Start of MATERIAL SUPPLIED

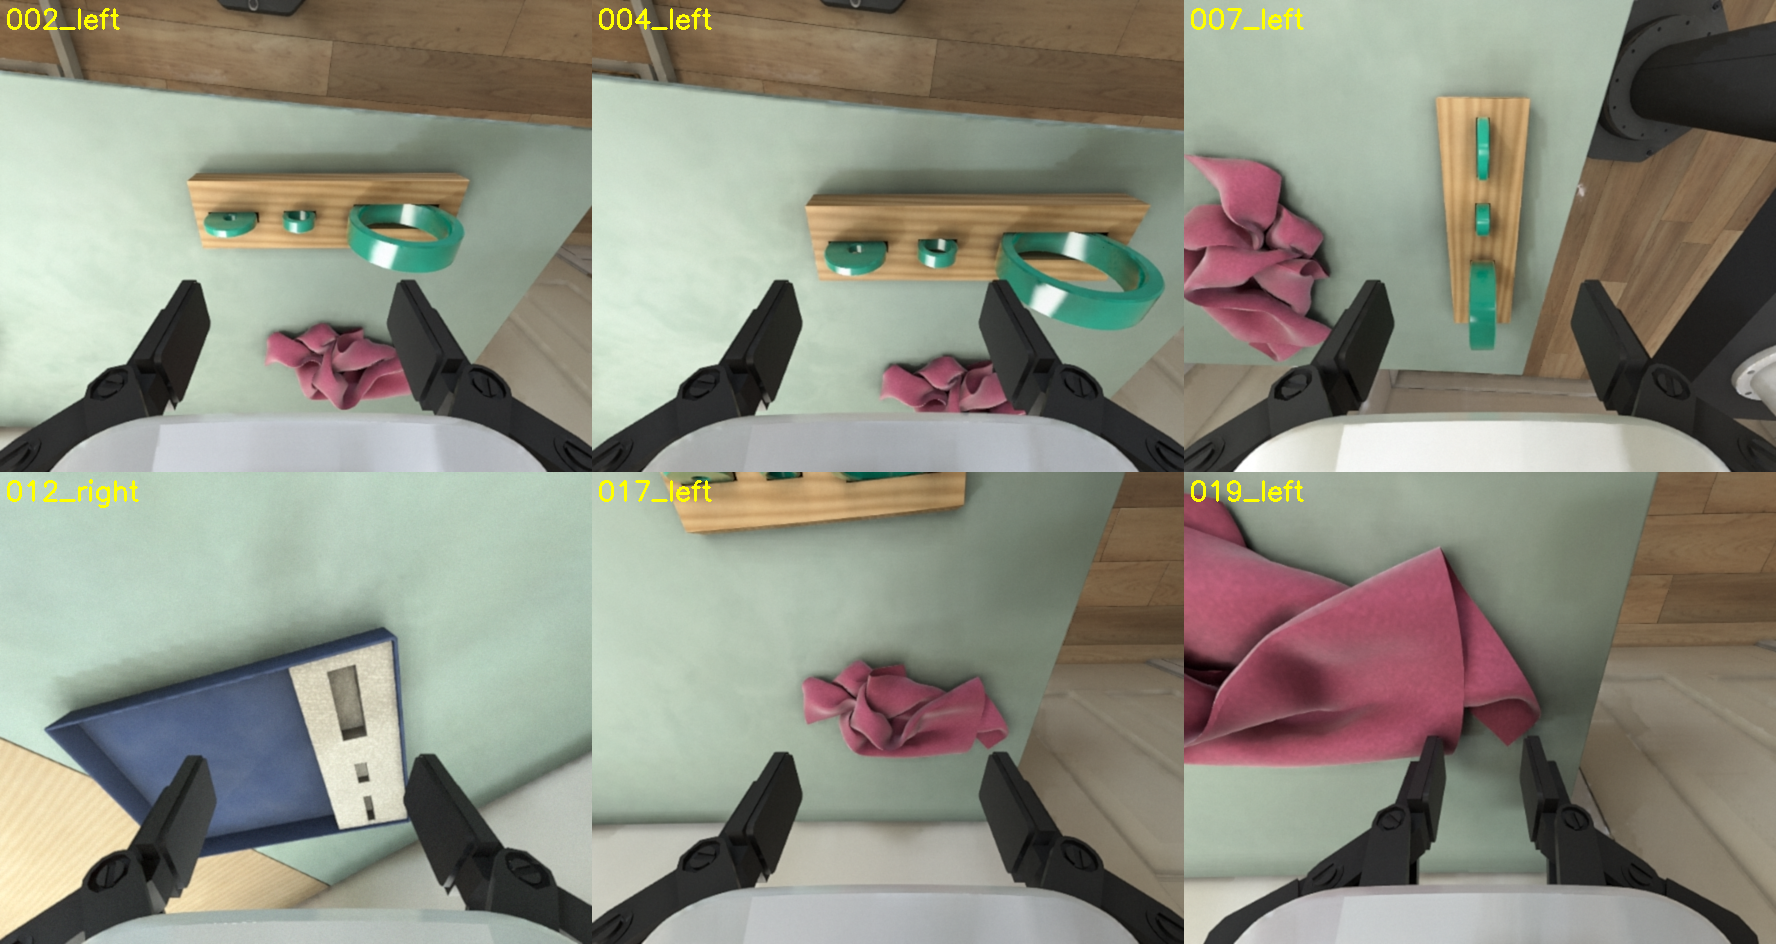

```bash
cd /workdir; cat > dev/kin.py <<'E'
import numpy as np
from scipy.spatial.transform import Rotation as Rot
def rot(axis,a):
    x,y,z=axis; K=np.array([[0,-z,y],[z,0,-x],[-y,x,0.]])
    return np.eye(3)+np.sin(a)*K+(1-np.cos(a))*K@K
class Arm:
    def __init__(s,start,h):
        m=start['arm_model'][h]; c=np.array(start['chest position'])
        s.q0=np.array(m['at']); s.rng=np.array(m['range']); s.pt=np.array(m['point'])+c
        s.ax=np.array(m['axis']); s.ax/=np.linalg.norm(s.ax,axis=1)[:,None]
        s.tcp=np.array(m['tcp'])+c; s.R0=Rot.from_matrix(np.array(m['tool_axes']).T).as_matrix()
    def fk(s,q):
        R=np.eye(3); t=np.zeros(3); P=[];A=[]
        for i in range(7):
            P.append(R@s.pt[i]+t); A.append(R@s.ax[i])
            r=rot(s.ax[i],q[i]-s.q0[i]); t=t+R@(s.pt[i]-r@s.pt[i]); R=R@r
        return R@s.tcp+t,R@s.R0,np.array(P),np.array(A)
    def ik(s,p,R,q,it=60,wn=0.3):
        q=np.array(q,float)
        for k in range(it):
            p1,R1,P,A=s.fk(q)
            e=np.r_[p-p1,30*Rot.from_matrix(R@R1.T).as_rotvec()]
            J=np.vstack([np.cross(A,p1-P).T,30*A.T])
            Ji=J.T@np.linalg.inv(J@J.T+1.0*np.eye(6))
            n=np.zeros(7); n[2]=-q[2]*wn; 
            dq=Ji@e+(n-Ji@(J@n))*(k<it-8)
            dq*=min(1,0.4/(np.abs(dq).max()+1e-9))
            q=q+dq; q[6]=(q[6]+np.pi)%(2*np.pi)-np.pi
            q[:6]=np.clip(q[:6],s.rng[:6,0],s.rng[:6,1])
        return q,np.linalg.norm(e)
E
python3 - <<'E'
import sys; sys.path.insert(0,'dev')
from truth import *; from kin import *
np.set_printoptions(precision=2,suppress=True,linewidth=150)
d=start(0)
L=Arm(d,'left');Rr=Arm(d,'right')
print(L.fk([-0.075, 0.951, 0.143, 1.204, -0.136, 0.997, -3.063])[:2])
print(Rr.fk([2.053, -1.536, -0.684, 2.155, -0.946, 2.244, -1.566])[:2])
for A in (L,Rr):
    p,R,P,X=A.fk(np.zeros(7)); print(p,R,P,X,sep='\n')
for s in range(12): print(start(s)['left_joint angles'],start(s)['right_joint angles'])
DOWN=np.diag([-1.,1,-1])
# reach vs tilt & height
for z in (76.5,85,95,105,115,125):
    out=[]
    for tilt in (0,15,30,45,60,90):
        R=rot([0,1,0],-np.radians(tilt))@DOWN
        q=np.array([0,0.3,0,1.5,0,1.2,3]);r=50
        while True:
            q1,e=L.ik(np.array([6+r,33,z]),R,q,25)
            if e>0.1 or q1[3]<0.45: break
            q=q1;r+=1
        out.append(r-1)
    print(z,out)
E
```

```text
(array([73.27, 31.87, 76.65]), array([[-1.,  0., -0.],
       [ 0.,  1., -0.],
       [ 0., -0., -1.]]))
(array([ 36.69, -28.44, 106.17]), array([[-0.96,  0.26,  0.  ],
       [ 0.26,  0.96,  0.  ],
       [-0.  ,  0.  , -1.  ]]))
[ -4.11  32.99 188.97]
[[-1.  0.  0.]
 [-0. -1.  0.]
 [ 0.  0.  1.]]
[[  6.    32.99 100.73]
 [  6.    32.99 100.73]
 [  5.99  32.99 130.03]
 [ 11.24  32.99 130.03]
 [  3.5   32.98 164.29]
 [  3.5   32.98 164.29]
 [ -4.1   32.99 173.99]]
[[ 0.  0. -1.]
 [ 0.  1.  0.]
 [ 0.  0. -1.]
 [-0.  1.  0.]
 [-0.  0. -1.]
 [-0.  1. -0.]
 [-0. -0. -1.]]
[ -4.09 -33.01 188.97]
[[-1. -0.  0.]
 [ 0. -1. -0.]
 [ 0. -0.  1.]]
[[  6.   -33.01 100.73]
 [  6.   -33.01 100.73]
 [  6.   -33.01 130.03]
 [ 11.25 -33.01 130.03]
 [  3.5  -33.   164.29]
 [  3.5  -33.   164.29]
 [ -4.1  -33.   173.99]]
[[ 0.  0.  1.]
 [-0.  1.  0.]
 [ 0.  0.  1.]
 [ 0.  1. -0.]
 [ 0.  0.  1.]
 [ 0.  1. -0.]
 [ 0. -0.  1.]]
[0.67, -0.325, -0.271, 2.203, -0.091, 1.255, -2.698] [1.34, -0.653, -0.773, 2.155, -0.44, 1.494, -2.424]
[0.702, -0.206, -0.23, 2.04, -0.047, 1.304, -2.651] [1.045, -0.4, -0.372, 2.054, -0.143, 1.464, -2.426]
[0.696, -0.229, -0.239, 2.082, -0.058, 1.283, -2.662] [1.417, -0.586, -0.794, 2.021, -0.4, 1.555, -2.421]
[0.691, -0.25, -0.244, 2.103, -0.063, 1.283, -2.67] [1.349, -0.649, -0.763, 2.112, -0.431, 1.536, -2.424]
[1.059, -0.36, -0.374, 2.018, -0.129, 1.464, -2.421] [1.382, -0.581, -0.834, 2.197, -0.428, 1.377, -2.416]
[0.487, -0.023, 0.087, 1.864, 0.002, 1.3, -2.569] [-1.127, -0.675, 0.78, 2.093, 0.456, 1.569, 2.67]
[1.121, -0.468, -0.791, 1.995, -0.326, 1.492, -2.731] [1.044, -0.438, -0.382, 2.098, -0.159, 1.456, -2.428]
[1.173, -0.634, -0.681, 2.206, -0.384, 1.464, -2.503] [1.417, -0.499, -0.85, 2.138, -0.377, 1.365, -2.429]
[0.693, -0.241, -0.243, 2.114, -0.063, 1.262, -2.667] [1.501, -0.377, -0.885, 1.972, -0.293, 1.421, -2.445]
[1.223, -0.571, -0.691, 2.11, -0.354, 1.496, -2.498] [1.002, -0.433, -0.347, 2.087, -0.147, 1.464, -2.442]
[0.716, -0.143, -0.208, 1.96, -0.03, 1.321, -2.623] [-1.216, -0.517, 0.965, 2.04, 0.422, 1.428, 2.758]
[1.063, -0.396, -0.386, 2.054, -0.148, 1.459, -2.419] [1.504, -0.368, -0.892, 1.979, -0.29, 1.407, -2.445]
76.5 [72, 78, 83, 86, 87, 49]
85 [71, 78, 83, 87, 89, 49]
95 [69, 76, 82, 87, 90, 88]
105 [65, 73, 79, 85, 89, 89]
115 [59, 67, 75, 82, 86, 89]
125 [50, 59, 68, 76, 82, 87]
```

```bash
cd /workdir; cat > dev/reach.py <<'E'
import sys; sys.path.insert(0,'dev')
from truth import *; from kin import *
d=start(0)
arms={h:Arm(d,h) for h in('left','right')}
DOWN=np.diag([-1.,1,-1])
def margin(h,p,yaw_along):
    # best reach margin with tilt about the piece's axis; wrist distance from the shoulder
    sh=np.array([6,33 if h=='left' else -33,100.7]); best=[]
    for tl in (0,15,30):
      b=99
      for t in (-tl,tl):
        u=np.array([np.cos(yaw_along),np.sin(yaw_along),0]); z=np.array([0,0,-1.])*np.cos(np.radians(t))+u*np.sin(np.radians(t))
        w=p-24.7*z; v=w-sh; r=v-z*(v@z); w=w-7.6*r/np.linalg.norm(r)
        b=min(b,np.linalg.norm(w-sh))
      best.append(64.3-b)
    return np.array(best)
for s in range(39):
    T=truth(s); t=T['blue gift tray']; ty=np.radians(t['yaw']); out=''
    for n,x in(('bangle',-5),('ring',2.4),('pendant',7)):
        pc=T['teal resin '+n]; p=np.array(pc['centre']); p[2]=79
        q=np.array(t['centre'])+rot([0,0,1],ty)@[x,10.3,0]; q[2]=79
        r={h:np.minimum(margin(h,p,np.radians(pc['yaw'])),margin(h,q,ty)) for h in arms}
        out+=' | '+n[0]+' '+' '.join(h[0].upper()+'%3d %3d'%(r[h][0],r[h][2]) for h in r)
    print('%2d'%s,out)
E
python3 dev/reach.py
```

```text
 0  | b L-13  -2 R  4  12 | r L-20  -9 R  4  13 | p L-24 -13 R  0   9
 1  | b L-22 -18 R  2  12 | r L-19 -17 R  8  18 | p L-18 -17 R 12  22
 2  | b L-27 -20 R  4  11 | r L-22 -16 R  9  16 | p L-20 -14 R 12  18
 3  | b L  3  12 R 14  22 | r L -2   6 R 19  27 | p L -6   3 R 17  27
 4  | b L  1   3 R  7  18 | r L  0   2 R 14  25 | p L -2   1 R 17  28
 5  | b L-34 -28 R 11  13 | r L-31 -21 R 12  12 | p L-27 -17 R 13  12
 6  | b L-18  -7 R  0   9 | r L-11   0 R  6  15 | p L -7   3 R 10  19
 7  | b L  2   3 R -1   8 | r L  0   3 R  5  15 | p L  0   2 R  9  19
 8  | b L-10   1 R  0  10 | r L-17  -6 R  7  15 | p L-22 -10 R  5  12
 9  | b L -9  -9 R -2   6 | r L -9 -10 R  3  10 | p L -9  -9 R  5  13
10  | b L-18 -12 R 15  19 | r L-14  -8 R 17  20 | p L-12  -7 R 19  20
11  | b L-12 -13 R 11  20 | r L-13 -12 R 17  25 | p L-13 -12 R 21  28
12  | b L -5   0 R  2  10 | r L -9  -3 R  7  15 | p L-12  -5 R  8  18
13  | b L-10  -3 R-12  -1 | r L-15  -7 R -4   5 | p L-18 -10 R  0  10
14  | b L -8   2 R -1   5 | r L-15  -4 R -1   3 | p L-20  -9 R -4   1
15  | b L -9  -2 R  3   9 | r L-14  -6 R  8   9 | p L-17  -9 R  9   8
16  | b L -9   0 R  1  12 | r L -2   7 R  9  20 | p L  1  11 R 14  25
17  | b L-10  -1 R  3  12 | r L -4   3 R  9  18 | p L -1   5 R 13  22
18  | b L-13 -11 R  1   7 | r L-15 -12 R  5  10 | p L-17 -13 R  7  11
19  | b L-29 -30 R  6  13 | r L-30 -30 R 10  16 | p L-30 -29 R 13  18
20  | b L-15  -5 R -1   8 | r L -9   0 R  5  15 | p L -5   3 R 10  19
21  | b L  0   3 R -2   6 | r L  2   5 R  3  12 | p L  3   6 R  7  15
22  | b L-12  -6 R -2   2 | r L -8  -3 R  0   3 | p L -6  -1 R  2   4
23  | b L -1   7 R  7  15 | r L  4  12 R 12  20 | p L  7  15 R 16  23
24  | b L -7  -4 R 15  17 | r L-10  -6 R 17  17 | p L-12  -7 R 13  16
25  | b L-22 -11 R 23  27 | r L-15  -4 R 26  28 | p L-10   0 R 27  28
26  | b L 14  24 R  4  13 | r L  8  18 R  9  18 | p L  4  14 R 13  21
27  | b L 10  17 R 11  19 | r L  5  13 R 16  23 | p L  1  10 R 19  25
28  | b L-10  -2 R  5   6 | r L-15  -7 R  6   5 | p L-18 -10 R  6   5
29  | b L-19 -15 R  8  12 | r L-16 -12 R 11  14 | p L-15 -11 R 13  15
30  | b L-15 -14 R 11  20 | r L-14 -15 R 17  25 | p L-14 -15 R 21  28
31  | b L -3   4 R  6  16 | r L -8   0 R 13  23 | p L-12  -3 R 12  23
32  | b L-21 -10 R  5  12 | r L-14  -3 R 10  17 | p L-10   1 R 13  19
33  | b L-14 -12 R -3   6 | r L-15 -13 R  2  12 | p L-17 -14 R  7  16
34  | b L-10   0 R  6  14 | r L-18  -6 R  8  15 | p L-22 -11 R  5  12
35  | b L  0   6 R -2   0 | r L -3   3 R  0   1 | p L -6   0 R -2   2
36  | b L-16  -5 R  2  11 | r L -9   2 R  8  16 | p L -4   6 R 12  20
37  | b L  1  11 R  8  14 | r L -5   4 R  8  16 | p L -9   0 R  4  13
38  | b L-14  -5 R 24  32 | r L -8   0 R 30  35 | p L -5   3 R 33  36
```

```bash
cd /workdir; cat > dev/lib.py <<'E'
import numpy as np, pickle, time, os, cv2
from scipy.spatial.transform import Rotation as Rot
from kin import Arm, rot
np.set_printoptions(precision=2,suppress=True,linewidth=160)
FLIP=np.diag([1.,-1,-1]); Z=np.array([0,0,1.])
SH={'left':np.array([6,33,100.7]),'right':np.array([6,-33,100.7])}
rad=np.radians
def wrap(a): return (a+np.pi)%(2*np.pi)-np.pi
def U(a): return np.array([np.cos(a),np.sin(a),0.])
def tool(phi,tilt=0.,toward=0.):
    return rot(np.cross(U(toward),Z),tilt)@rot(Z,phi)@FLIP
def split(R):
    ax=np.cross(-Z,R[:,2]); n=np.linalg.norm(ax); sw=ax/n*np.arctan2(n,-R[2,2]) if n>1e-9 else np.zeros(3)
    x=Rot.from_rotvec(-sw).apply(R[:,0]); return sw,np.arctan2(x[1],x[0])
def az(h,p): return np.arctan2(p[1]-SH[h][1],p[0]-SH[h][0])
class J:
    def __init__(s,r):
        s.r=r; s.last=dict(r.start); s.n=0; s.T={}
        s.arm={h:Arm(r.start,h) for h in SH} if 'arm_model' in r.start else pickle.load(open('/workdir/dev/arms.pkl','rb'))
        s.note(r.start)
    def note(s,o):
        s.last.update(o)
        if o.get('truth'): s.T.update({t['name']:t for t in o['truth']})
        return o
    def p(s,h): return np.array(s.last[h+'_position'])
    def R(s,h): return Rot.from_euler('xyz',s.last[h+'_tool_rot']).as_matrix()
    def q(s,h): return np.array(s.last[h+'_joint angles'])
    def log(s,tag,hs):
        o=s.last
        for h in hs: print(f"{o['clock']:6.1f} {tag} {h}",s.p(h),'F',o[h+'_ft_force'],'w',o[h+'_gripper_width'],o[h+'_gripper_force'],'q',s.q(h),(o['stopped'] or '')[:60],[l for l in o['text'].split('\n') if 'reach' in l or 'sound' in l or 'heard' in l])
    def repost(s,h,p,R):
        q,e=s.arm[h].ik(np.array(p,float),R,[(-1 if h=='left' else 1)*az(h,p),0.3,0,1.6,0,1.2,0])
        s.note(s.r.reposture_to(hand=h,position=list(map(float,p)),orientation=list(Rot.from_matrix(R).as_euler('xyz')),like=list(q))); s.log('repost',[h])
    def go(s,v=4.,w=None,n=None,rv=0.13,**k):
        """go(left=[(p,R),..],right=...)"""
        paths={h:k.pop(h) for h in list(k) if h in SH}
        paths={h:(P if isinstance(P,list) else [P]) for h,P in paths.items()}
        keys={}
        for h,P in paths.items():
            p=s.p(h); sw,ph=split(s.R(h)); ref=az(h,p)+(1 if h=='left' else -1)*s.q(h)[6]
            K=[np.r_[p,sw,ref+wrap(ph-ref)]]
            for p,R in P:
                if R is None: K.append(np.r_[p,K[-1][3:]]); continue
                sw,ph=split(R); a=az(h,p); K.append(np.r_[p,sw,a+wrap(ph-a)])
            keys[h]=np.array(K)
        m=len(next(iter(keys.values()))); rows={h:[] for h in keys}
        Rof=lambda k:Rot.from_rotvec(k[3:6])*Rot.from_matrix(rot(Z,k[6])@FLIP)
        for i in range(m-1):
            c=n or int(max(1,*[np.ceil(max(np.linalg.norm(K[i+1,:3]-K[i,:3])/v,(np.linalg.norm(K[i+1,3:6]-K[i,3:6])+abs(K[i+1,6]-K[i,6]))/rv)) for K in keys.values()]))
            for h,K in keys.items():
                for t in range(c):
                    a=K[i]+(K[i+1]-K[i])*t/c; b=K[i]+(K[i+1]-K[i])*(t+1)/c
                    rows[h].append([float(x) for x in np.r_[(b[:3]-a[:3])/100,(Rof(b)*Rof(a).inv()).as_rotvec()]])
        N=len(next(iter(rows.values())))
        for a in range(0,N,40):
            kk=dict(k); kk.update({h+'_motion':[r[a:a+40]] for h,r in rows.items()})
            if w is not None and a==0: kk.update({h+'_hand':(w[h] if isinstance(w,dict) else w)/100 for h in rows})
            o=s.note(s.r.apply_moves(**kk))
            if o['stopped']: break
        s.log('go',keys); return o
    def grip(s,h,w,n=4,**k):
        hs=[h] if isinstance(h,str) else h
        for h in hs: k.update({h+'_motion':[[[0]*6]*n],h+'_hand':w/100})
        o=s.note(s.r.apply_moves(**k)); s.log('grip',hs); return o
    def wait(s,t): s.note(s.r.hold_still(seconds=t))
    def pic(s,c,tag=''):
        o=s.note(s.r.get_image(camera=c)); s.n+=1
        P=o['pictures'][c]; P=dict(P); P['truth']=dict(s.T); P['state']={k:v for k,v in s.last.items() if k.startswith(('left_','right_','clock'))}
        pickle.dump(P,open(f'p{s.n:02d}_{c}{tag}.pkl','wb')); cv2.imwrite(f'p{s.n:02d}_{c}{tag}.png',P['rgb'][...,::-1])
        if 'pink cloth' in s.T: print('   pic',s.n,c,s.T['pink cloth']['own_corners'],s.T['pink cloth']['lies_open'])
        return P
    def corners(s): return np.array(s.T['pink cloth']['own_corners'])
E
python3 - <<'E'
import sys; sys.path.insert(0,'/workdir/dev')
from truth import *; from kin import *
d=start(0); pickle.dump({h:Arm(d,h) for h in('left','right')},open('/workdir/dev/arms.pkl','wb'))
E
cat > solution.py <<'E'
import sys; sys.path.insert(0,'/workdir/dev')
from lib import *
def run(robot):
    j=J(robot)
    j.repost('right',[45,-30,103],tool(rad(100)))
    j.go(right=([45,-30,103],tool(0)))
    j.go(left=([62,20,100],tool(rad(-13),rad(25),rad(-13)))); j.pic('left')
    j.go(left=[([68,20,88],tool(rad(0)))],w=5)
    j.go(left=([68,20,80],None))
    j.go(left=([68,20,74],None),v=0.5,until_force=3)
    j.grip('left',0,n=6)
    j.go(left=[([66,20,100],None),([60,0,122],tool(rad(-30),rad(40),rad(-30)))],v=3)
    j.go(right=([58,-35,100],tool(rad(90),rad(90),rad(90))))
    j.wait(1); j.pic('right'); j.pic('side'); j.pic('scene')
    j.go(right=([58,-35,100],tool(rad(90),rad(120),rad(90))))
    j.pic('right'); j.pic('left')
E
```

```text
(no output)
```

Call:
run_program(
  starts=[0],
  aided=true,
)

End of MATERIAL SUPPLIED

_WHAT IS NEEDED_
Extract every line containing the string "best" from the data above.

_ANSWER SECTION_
    # best reach margin with tilt about the piece's axis; wrist distance from the shoulder
    sh=np.array([6,33 if h=='left' else -33,100.7]); best=[]
      best.append(64.3-b)
    return np.array(best)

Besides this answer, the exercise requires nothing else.